U.S. Equity Market Radar (November 5, 2012)
The S&P 500 Index was little changed this week, rising 0.16 percent. The equity markets were closed Monday and Tuesday due to Hurricane Sandy and seemed to affect sentiment all week. Earnings reports were heavy again this week and were a driver of volatility that was masked by the seemingly small week-over-week change.
Strengths
- The industrial sector rose 1.40 percent this week. The sector benefitted from positive economic news from China, which finally appears to be turning the corner.
- The consumer discretion sector also rose 1.40 percent. Leaders in the sector this week were Netflix, Priceline and Starbucks which all reported earnings this week that were well received by the market.

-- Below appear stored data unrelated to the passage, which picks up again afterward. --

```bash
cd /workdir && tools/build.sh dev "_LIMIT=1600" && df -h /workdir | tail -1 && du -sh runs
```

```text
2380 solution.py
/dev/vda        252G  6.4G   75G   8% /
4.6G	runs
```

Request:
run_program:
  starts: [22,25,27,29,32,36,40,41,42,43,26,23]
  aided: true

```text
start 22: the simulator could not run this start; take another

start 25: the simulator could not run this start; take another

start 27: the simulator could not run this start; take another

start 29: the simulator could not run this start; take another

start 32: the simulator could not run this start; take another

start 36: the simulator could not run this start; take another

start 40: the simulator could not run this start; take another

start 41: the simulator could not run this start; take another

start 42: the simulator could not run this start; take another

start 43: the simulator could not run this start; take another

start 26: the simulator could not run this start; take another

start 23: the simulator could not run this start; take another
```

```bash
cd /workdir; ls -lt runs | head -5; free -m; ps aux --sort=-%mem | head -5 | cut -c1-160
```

- TripAdvisor Inc. was the best performing stock in the S&P 500 this week rising 15.89 percent as the company reported earnings that exceeded expectations. Priceline also reported earnings on Thursday and were well received, which likely reinforced the positive reaction.
Weaknesses
- The energy sector also underperformed as oil prices (West Texas Intermediate) fell 1.70 percent this week. Energy has underperformed for the past two weeks with particular weakness on Friday as the stronger jobs report diminished the need for additional Fed easing.
- The utility sector also underperformed as Hurricane Sandy inflicted damage or liabilities to numerous utilities.
- Western Union dropped by more than 33 percent and was the worst performer this week in the S&P 500. The company announced disappointing earnings and forward looking guidance. Weakening fundamentals and the threat of cutting prices weighed on the stock.
Opportunity
- Earnings season is winding down and with the presidential election next week the market can remove one uncertainty and begin looking into next year.
Threat
- Post election, the markets will likely shift their focus to the possible upcoming fiscal cliff and potential resolutions to the budget problems.